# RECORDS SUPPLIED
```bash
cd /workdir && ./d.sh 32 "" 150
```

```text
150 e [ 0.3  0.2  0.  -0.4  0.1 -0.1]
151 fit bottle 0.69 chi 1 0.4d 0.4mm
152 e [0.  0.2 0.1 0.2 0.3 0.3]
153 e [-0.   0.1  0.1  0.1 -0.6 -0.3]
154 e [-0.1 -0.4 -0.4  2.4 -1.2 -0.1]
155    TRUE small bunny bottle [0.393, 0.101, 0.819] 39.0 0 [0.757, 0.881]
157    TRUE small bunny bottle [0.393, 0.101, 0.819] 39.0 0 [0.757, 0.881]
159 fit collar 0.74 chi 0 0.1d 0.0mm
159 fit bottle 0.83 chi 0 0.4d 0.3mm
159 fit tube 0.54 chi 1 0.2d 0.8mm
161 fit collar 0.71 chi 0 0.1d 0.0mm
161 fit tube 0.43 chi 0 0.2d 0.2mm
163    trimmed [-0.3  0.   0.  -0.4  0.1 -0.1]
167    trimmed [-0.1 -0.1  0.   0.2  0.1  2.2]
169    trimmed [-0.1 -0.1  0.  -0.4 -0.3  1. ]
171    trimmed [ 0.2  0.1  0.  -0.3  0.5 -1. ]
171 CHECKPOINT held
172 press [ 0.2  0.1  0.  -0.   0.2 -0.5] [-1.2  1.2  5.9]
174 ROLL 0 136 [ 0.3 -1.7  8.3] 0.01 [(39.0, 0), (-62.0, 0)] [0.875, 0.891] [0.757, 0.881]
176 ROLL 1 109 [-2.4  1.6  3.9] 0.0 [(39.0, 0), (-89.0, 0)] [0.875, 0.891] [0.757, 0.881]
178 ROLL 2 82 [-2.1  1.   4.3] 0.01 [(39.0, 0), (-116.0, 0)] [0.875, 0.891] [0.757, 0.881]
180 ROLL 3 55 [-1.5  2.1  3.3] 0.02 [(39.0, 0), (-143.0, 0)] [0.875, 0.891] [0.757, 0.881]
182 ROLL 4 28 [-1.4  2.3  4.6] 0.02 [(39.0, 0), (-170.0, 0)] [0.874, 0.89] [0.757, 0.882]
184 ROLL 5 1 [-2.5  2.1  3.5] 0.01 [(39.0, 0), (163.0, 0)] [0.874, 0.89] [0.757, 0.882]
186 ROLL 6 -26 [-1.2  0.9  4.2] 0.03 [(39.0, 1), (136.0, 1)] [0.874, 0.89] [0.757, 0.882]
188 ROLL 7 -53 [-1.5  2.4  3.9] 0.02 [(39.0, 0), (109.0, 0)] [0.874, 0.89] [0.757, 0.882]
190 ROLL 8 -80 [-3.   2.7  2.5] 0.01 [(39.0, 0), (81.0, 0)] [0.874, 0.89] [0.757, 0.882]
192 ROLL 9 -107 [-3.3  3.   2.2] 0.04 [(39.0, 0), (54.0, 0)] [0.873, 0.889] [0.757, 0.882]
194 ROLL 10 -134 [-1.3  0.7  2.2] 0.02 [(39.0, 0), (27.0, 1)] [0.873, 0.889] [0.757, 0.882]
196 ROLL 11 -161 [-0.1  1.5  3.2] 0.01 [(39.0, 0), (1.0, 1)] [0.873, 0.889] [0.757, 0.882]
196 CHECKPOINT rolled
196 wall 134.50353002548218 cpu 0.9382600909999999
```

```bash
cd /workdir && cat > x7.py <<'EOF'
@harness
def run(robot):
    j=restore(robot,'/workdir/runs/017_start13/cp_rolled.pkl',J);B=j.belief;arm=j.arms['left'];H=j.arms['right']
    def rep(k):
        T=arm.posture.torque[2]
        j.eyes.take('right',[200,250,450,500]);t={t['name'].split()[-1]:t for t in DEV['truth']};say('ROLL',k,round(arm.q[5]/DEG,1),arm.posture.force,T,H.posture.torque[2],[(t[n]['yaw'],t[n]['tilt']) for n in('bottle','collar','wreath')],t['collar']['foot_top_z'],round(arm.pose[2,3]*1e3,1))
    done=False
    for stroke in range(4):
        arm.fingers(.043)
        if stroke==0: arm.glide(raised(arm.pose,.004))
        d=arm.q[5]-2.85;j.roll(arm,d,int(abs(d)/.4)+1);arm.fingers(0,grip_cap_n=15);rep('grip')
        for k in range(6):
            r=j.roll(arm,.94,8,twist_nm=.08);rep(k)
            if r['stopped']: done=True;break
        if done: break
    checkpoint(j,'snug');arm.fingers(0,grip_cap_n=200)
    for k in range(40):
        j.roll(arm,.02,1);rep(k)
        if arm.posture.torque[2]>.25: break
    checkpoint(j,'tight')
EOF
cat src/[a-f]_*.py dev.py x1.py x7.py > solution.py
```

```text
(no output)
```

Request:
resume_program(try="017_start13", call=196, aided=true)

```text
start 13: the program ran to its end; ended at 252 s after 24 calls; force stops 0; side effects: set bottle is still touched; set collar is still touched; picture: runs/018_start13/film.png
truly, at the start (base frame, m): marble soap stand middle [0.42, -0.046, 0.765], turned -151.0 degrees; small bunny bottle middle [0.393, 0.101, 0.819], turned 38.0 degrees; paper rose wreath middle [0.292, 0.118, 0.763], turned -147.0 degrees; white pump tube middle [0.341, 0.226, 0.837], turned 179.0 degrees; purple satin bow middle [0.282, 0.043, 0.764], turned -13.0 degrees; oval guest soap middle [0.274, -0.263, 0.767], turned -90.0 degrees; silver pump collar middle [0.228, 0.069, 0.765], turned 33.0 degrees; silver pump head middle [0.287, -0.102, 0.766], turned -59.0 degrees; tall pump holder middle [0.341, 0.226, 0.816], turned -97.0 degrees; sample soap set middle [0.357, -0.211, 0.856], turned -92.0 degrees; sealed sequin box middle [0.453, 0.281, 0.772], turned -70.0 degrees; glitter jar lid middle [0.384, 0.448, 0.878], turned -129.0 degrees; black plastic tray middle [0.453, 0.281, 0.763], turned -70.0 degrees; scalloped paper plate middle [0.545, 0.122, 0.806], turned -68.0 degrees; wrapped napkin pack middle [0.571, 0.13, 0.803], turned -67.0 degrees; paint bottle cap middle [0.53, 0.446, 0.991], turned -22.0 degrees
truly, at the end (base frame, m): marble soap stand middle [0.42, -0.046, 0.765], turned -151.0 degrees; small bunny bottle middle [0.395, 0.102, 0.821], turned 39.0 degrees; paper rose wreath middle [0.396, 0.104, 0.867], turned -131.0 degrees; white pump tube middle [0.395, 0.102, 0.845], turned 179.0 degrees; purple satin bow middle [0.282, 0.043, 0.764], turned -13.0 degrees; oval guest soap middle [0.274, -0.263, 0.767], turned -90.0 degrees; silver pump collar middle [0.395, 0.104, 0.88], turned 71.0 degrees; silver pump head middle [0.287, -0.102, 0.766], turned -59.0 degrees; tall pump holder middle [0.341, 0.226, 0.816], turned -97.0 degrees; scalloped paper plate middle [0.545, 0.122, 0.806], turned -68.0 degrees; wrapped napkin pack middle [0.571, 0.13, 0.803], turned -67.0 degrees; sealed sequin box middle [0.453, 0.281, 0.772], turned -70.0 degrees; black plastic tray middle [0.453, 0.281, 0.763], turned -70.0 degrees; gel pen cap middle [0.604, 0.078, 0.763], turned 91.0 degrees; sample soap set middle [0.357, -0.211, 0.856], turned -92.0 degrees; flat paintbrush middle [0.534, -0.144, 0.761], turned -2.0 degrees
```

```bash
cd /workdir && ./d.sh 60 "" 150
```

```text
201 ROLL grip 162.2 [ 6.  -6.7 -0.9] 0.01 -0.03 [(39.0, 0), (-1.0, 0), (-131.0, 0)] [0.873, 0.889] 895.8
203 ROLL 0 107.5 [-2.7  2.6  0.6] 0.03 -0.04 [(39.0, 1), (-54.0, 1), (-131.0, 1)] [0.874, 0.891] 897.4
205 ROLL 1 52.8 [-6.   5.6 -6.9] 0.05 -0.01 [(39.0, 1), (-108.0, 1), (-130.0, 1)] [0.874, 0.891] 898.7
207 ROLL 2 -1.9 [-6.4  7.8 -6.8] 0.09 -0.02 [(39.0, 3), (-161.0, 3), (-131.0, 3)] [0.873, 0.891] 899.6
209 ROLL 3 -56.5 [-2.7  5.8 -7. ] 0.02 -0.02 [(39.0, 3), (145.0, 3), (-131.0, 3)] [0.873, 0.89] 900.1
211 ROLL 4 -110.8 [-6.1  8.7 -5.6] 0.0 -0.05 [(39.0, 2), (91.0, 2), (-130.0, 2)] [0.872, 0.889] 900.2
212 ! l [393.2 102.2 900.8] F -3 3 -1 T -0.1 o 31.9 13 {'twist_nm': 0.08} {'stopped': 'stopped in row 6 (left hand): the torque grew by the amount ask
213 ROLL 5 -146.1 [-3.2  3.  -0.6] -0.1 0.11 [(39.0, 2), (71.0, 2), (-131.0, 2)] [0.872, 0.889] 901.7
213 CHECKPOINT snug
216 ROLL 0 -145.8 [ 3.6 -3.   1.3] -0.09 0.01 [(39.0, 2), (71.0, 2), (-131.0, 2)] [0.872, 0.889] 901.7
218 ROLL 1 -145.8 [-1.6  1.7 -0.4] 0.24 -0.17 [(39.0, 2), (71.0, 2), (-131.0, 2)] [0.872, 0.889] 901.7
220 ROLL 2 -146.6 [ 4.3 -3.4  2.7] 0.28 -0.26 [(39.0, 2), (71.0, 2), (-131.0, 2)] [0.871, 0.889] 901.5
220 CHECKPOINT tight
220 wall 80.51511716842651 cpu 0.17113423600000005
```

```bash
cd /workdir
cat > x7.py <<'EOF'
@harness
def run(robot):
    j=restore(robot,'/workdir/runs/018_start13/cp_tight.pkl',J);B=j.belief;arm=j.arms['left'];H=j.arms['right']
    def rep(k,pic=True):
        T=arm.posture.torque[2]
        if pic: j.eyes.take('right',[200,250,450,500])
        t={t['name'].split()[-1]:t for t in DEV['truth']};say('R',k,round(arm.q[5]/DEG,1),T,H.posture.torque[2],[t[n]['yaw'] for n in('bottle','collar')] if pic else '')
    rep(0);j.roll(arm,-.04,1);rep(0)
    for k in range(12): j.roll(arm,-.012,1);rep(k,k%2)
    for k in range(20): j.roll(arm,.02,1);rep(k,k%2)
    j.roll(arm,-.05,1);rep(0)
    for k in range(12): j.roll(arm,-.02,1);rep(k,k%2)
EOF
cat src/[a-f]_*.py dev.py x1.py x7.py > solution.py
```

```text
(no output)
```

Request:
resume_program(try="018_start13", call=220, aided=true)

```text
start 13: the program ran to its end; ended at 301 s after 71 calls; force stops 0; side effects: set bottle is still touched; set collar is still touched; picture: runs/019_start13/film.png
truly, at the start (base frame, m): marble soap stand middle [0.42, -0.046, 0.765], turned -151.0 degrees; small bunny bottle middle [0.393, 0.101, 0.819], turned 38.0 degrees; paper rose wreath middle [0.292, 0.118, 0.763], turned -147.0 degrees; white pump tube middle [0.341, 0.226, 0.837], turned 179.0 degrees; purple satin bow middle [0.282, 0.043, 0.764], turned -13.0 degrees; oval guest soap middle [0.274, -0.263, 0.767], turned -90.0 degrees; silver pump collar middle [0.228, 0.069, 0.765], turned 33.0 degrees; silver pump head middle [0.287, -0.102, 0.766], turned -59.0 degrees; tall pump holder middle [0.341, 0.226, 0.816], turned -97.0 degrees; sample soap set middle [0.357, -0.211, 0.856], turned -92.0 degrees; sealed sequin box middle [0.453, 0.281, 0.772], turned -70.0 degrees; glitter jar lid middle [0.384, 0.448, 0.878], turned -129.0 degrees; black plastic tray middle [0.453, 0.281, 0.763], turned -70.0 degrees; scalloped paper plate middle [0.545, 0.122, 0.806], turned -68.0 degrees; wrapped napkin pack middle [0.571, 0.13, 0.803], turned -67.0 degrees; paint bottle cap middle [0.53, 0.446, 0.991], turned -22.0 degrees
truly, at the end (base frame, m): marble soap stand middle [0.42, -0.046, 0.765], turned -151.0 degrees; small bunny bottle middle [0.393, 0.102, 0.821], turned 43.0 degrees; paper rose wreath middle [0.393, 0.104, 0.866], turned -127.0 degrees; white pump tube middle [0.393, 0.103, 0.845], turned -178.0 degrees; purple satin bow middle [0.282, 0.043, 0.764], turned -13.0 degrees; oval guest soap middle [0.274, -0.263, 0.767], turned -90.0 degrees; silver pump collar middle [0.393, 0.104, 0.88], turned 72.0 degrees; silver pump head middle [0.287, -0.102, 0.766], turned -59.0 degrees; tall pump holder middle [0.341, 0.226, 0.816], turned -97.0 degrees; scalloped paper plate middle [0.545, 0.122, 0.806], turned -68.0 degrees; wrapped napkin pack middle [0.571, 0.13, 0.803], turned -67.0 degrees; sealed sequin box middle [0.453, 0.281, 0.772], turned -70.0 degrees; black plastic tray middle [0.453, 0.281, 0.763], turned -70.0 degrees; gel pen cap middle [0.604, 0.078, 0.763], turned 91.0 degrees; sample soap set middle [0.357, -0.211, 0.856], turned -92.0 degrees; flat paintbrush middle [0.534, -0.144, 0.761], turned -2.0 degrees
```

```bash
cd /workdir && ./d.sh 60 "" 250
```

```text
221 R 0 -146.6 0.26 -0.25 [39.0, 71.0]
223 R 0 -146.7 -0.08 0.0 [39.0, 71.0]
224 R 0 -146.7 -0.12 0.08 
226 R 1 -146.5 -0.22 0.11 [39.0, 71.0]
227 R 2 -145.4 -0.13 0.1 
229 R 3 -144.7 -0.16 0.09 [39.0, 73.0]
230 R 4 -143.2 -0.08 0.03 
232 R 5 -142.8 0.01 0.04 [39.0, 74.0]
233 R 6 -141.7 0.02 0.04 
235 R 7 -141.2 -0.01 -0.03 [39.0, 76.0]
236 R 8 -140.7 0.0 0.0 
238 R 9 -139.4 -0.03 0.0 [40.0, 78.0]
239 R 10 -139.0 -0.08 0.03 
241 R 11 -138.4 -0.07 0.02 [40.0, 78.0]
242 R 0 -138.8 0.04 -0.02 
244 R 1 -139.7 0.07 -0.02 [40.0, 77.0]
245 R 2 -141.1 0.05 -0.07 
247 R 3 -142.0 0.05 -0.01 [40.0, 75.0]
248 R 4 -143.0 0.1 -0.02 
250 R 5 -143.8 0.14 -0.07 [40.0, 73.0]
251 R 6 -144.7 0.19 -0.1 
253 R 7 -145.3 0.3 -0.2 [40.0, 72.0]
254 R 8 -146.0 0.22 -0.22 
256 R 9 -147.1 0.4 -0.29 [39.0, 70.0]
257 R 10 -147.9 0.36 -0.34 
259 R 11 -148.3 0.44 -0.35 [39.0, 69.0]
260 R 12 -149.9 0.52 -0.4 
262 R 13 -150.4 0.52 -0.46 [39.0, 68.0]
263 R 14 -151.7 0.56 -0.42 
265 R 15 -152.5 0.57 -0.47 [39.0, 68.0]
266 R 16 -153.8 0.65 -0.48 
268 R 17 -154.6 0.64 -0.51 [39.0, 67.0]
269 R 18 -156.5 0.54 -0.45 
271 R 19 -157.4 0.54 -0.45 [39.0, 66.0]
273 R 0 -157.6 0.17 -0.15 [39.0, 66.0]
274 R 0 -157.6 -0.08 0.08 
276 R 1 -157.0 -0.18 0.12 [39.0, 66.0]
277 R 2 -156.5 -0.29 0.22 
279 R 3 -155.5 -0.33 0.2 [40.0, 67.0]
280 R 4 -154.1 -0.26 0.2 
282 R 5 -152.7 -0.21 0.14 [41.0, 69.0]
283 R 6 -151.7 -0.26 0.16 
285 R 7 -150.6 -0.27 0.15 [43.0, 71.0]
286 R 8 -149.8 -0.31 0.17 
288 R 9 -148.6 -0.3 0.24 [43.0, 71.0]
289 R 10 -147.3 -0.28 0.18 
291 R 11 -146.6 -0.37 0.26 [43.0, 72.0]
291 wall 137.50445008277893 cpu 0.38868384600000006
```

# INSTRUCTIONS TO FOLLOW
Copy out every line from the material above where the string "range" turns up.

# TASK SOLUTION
    for stroke in range(4):
        for k in range(6):
    for k in range(40):
    for k in range(12): j.roll(arm,-.012,1);rep(k,k%2)
    for k in range(20): j.roll(arm,.02,1);rep(k,k%2)
    for k in range(12): j.roll(arm,-.02,1);rep(k,k%2)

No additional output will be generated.